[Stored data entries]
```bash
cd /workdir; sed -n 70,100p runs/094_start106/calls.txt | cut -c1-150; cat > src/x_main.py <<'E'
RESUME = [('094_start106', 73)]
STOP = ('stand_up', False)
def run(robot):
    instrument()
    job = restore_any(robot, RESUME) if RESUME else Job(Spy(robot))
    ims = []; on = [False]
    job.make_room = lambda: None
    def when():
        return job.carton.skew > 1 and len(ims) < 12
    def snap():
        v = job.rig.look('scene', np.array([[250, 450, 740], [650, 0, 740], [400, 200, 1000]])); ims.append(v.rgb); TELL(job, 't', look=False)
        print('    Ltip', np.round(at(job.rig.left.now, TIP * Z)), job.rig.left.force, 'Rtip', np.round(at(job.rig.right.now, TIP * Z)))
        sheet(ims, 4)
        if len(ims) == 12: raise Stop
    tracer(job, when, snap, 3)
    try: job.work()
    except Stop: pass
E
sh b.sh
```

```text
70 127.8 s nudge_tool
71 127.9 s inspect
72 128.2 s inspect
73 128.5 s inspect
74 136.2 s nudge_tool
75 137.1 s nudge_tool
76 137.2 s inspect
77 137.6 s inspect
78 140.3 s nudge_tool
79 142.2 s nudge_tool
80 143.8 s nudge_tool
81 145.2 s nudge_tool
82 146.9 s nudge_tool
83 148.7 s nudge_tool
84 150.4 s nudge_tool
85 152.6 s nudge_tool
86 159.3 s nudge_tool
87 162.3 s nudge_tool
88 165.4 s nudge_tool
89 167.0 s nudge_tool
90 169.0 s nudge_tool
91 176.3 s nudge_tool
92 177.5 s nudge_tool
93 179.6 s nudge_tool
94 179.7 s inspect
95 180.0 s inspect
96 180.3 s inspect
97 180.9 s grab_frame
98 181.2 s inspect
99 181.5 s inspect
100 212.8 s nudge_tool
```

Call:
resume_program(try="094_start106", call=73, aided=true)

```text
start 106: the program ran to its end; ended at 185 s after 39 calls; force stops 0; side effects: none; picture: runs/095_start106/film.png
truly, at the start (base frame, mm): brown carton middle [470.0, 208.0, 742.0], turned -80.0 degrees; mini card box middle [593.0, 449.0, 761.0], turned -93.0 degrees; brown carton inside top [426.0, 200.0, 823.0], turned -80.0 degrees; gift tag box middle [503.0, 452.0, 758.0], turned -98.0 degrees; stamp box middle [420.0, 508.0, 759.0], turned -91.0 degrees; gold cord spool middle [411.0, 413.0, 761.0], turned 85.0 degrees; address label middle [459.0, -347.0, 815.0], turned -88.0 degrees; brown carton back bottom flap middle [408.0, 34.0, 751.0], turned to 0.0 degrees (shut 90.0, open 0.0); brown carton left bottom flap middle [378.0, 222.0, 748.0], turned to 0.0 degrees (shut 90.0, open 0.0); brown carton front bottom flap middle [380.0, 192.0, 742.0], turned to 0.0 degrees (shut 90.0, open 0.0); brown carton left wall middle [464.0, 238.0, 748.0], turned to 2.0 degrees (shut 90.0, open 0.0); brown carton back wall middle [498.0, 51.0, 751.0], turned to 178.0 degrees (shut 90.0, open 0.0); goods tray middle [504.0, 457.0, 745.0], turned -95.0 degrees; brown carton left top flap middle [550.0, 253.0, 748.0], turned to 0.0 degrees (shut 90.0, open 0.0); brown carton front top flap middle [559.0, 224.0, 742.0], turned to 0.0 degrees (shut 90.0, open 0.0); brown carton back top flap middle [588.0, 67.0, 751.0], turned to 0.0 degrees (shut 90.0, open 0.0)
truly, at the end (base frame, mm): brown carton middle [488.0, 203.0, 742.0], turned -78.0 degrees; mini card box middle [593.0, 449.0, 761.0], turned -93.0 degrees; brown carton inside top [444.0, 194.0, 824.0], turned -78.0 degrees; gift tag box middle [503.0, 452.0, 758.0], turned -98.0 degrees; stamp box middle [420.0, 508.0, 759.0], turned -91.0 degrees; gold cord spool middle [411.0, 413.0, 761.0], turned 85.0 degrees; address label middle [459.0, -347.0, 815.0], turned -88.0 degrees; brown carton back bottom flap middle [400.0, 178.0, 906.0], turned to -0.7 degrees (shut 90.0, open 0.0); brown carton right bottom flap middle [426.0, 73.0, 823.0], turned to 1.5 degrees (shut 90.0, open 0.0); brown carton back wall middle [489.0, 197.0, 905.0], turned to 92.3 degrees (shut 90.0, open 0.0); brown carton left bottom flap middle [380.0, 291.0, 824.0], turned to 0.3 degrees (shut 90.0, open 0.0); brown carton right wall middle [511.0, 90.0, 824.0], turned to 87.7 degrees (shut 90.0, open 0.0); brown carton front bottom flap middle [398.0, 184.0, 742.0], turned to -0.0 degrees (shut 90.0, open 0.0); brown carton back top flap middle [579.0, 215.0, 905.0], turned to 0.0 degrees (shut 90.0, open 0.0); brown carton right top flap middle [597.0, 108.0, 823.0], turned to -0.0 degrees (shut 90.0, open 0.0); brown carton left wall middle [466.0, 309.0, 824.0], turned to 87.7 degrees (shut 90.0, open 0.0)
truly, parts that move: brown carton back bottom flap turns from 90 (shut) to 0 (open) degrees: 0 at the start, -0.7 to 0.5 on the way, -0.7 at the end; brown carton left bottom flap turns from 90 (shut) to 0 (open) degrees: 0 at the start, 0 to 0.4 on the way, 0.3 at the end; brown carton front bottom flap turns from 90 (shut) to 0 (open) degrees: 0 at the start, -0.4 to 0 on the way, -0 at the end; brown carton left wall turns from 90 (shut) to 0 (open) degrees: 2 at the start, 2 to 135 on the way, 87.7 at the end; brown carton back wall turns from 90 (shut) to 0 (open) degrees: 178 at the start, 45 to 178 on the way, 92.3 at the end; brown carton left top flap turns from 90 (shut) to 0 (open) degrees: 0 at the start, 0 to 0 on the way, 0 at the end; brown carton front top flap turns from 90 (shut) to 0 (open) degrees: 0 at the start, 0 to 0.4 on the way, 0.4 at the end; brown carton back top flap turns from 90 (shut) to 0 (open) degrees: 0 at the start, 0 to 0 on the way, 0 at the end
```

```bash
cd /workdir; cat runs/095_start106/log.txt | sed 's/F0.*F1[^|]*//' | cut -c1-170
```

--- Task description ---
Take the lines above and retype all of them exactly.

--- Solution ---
```bash
cd /workdir; sed -n 70,100p runs/094_start106/calls.txt | cut -c1-150; cat > src/x_main.py <<'E'
RESUME = [('094_start106', 73)]
STOP = ('stand_up', False)
def run(robot):
    instrument()
    job = restore_any(robot, RESUME) if RESUME else Job(Spy(robot))
    ims = []; on = [False]
    job.make_room = lambda: None
    def when():
        return job.carton.skew > 1 and len(ims) < 12
    def snap():
        v = job.rig.look('scene', np.array([[250, 450, 740], [650, 0, 740], [400, 200, 1000]])); ims.append(v.rgb); TELL(job, 't', look=False)
        print('    Ltip', np.round(at(job.rig.left.now, TIP * Z)), job.rig.left.force, 'Rtip', np.round(at(job.rig.right.now, TIP * Z)))
        sheet(ims, 4)
        if len(ims) == 12: raise Stop
    tracer(job, when, snap, 3)
    try: job.work()
    except Stop: pass
E
sh b.sh
```

```text
70 127.8 s nudge_tool
71 127.9 s inspect
72 128.2 s inspect
73 128.5 s inspect
74 136.2 s nudge_tool
75 137.1 s nudge_tool
76 137.2 s inspect
77 137.6 s inspect
78 140.3 s nudge_tool
79 142.2 s nudge_tool
80 143.8 s nudge_tool
81 145.2 s nudge_tool
82 146.9 s nudge_tool
83 148.7 s nudge_tool
84 150.4 s nudge_tool
85 152.6 s nudge_tool
86 159.3 s nudge_tool
87 162.3 s nudge_tool
88 165.4 s nudge_tool
89 167.0 s nudge_tool
90 169.0 s nudge_tool
91 176.3 s nudge_tool
92 177.5 s nudge_tool
93 179.6 s nudge_tool
94 179.7 s inspect
95 180.0 s inspect
96 180.3 s inspect
97 180.9 s grab_frame
98 181.2 s inspect
99 181.5 s inspect
100 212.8 s nudge_tool
```

Call:
resume_program(try="094_start106", call=73, aided=true)

```text
start 106: the program ran to its end; ended at 185 s after 39 calls; force stops 0; side effects: none; picture: runs/095_start106/film.png
truly, at the start (base frame, mm): brown carton middle [470.0, 208.0, 742.0], turned -80.0 degrees; mini card box middle [593.0, 449.0, 761.0], turned -93.0 degrees; brown carton inside top [426.0, 200.0, 823.0], turned -80.0 degrees; gift tag box middle [503.0, 452.0, 758.0], turned -98.0 degrees; stamp box middle [420.0, 508.0, 759.0], turned -91.0 degrees; gold cord spool middle [411.0, 413.0, 761.0], turned 85.0 degrees; address label middle [459.0, -347.0, 815.0], turned -88.0 degrees; brown carton back bottom flap middle [408.0, 34.0, 751.0], turned to 0.0 degrees (shut 90.0, open 0.0); brown carton left bottom flap middle [378.0, 222.0, 748.0], turned to 0.0 degrees (shut 90.0, open 0.0); brown carton front bottom flap middle [380.0, 192.0, 742.0], turned to 0.0 degrees (shut 90.0, open 0.0); brown carton left wall middle [464.0, 238.0, 748.0], turned to 2.0 degrees (shut 90.0, open 0.0); brown carton back wall middle [498.0, 51.0, 751.0], turned to 178.0 degrees (shut 90.0, open 0.0); goods tray middle [504.0, 457.0, 745.0], turned -95.0 degrees; brown carton left top flap middle [550.0, 253.0, 748.0], turned to 0.0 degrees (shut 90.0, open 0.0); brown carton front top flap middle [559.0, 224.0, 742.0], turned to 0.0 degrees (shut 90.0, open 0.0); brown carton back top flap middle [588.0, 67.0, 751.0], turned to 0.0 degrees (shut 90.0, open 0.0)
truly, at the end (base frame, mm): brown carton middle [488.0, 203.0, 742.0], turned -78.0 degrees; mini card box middle [593.0, 449.0, 761.0], turned -93.0 degrees; brown carton inside top [444.0, 194.0, 824.0], turned -78.0 degrees; gift tag box middle [503.0, 452.0, 758.0], turned -98.0 degrees; stamp box middle [420.0, 508.0, 759.0], turned -91.0 degrees; gold cord spool middle [411.0, 413.0, 761.0], turned 85.0 degrees; address label middle [459.0, -347.0, 815.0], turned -88.0 degrees; brown carton back bottom flap middle [400.0, 178.0, 906.0], turned to -0.7 degrees (shut 90.0, open 0.0); brown carton right bottom flap middle [426.0, 73.0, 823.0], turned to 1.5 degrees (shut 90.0, open 0.0); brown carton back wall middle [489.0, 197.0, 905.0], turned to 92.3 degrees (shut 90.0, open 0.0); brown carton left bottom flap middle [380.0, 291.0, 824.0], turned to 0.3 degrees (shut 90.0, open 0.0); brown carton right wall middle [511.0, 90.0, 824.0], turned to 87.7 degrees (shut 90.0, open 0.0); brown carton front bottom flap middle [398.0, 184.0, 742.0], turned to -0.0 degrees (shut 90.0, open 0.0); brown carton back top flap middle [579.0, 215.0, 905.0], turned to 0.0 degrees (shut 90.0, open 0.0); brown carton right top flap middle [597.0, 108.0, 823.0], turned to -0.0 degrees (shut 90.0, open 0.0); brown carton left wall middle [466.0, 309.0, 824.0], turned to 87.7 degrees (shut 90.0, open 0.0)
truly, parts that move: brown carton back bottom flap turns from 90 (shut) to 0 (open) degrees: 0 at the start, -0.7 to 0.5 on the way, -0.7 at the end; brown carton left bottom flap turns from 90 (shut) to 0 (open) degrees: 0 at the start, 0 to 0.4 on the way, 0.3 at the end; brown carton front bottom flap turns from 90 (shut) to 0 (open) degrees: 0 at the start, -0.4 to 0 on the way, -0 at the end; brown carton left wall turns from 90 (shut) to 0 (open) degrees: 2 at the start, 2 to 135 on the way, 87.7 at the end; brown carton back wall turns from 90 (shut) to 0 (open) degrees: 178 at the start, 45 to 178 on the way, 92.3 at the end; brown carton left top flap turns from 90 (shut) to 0 (open) degrees: 0 at the start, 0 to 0 on the way, 0 at the end; brown carton front top flap turns from 90 (shut) to 0 (open) degrees: 0 at the start, 0 to 0.4 on the way, 0.4 at the end; brown carton back top flap turns from 90 (shut) to 0 (open) degrees: 0 at the start, 0 to 0 on the way, 0 at the end
```

```bash
cd /workdir; cat runs/095_start106/log.txt | sed 's/F0.*F1[^|]*//' | cut -c1-170
```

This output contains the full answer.